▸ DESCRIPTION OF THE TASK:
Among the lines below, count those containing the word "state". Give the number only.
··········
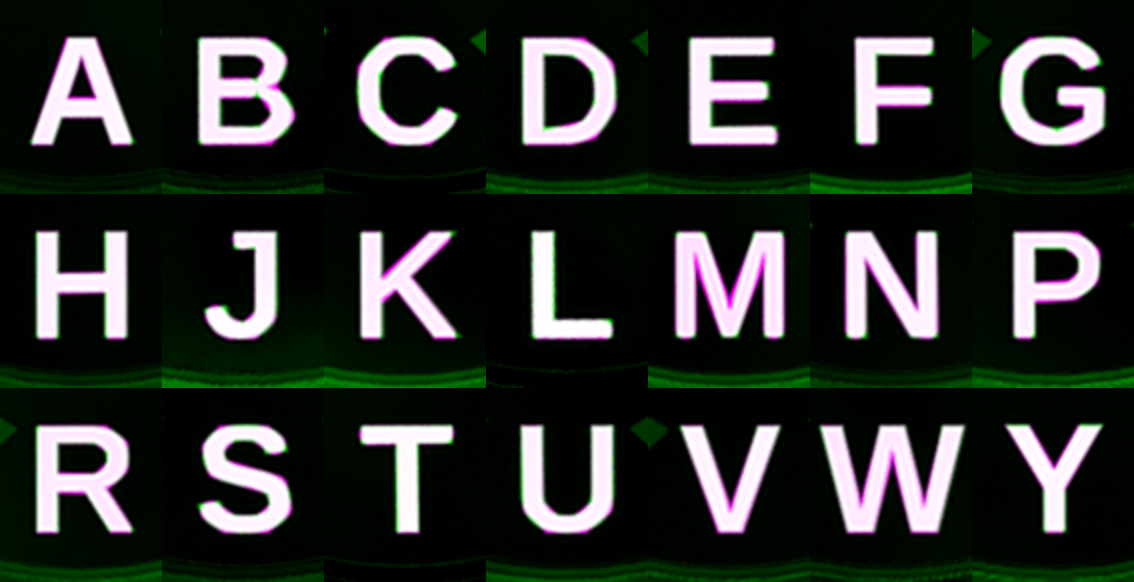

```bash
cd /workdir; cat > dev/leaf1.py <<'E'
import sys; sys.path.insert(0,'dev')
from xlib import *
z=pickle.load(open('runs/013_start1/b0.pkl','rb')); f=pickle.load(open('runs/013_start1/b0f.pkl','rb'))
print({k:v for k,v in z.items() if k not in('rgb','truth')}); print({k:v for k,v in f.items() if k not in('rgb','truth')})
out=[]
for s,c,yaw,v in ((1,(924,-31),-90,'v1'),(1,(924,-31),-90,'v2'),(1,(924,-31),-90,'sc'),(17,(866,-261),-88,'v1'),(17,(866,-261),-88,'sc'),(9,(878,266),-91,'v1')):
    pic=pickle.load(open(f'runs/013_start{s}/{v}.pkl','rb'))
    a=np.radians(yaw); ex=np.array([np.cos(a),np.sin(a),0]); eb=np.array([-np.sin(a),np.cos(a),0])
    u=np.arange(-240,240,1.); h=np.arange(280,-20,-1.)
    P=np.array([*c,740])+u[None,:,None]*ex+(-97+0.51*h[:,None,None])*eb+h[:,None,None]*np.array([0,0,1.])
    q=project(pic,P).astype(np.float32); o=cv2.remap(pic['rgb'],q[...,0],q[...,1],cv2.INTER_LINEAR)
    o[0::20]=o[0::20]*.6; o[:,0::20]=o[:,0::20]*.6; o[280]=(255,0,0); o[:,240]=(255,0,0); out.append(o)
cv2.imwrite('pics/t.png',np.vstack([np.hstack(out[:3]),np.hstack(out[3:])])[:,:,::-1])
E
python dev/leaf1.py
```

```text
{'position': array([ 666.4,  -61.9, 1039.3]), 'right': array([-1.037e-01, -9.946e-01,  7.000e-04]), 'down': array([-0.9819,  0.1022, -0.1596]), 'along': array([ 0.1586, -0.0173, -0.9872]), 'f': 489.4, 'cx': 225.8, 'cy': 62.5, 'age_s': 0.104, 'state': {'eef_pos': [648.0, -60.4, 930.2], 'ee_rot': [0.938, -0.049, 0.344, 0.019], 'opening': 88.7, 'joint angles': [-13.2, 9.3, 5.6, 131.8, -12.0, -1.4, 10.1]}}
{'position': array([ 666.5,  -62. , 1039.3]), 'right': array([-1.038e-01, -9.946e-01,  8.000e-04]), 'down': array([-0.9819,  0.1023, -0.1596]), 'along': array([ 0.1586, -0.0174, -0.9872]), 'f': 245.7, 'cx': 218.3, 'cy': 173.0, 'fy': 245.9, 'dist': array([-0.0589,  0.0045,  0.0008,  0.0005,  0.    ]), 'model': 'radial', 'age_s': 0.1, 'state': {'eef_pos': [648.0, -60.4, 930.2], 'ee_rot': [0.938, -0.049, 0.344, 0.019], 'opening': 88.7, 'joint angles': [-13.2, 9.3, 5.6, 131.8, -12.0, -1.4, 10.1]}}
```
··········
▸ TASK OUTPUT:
2